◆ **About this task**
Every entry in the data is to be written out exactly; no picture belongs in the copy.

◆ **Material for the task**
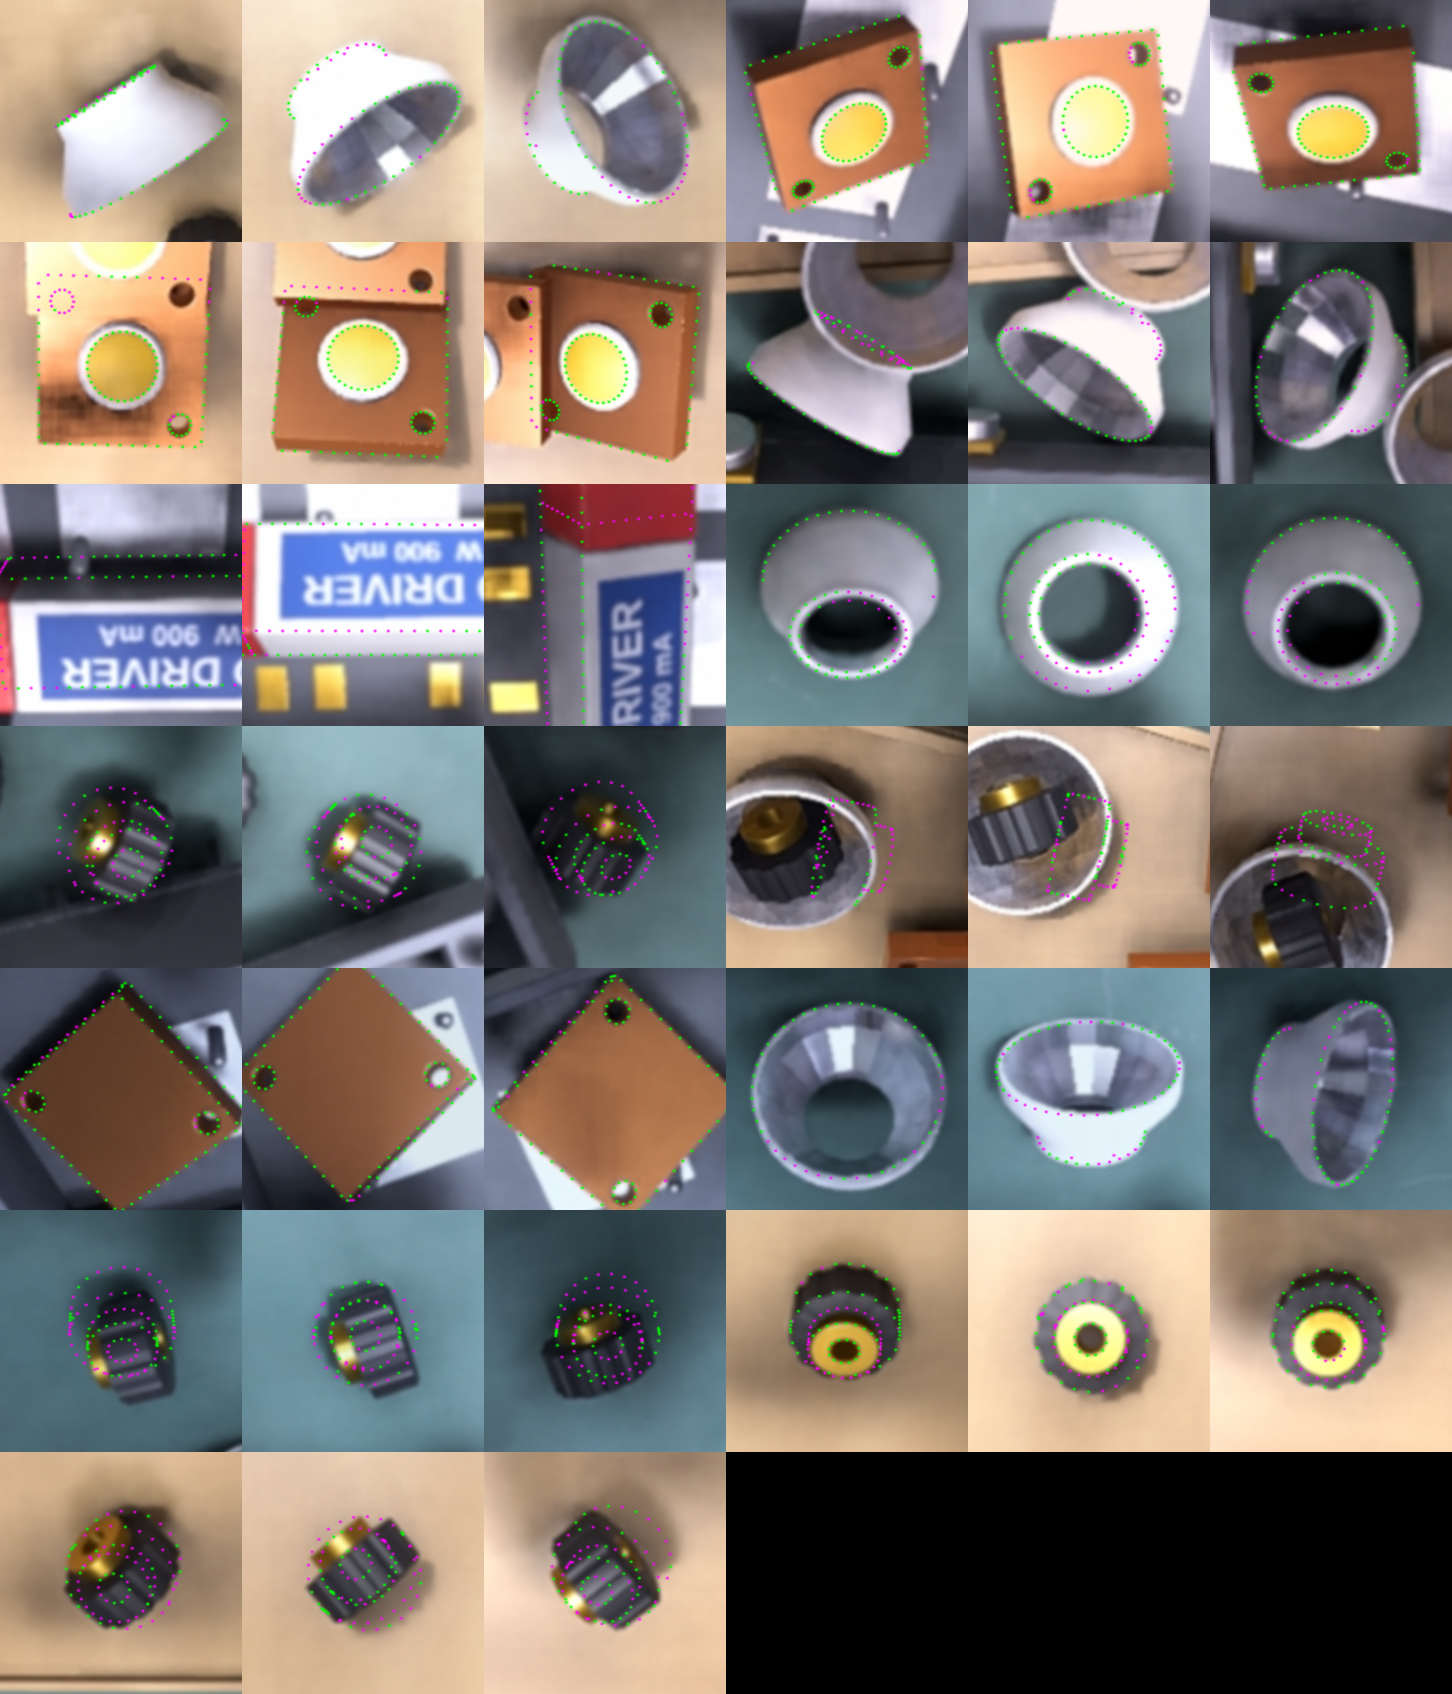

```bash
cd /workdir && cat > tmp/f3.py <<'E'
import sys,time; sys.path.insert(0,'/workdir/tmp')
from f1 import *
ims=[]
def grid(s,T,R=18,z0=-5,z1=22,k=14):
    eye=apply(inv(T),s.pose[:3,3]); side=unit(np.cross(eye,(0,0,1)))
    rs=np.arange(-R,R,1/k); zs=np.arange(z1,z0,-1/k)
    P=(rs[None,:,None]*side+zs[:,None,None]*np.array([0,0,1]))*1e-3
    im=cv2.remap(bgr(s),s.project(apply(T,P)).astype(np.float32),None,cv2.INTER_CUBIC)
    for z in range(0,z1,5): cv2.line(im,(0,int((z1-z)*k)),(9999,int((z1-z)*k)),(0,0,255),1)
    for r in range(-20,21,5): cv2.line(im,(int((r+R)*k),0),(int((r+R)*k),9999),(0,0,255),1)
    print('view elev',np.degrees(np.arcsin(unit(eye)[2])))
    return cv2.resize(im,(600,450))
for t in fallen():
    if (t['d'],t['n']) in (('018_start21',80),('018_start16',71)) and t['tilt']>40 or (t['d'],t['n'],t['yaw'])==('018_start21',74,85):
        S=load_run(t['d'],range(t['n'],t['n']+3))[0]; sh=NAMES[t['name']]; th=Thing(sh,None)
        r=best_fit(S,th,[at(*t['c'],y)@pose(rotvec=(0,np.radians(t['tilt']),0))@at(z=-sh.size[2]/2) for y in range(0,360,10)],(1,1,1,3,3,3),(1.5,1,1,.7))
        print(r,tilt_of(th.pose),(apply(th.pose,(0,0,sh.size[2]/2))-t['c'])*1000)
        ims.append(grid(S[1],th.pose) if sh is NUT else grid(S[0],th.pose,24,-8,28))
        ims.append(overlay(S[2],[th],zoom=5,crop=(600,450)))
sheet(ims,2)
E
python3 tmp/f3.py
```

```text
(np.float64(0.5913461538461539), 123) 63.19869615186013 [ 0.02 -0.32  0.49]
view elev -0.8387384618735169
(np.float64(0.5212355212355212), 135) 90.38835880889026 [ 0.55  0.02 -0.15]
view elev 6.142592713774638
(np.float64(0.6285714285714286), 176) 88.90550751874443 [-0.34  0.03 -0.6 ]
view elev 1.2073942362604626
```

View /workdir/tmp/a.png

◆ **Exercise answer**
```bash
cd /workdir && cat > tmp/f3.py <<'E'
import sys,time; sys.path.insert(0,'/workdir/tmp')
from f1 import *
ims=[]
def grid(s,T,R=18,z0=-5,z1=22,k=14):
    eye=apply(inv(T),s.pose[:3,3]); side=unit(np.cross(eye,(0,0,1)))
    rs=np.arange(-R,R,1/k); zs=np.arange(z1,z0,-1/k)
    P=(rs[None,:,None]*side+zs[:,None,None]*np.array([0,0,1]))*1e-3
    im=cv2.remap(bgr(s),s.project(apply(T,P)).astype(np.float32),None,cv2.INTER_CUBIC)
    for z in range(0,z1,5): cv2.line(im,(0,int((z1-z)*k)),(9999,int((z1-z)*k)),(0,0,255),1)
    for r in range(-20,21,5): cv2.line(im,(int((r+R)*k),0),(int((r+R)*k),9999),(0,0,255),1)
    print('view elev',np.degrees(np.arcsin(unit(eye)[2])))
    return cv2.resize(im,(600,450))
for t in fallen():
    if (t['d'],t['n']) in (('018_start21',80),('018_start16',71)) and t['tilt']>40 or (t['d'],t['n'],t['yaw'])==('018_start21',74,85):
        S=load_run(t['d'],range(t['n'],t['n']+3))[0]; sh=NAMES[t['name']]; th=Thing(sh,None)
        r=best_fit(S,th,[at(*t['c'],y)@pose(rotvec=(0,np.radians(t['tilt']),0))@at(z=-sh.size[2]/2) for y in range(0,360,10)],(1,1,1,3,3,3),(1.5,1,1,.7))
        print(r,tilt_of(th.pose),(apply(th.pose,(0,0,sh.size[2]/2))-t['c'])*1000)
        ims.append(grid(S[1],th.pose) if sh is NUT else grid(S[0],th.pose,24,-8,28))
        ims.append(overlay(S[2],[th],zoom=5,crop=(600,450)))
sheet(ims,2)
E
python3 tmp/f3.py
```

```text
(np.float64(0.5913461538461539), 123) 63.19869615186013 [ 0.02 -0.32  0.49]
view elev -0.8387384618735169
(np.float64(0.5212355212355212), 135) 90.38835880889026 [ 0.55  0.02 -0.15]
view elev 6.142592713774638
(np.float64(0.6285714285714286), 176) 88.90550751874443 [-0.34  0.03 -0.6 ]
view elev 1.2073942362604626
```

View /workdir/tmp/a.png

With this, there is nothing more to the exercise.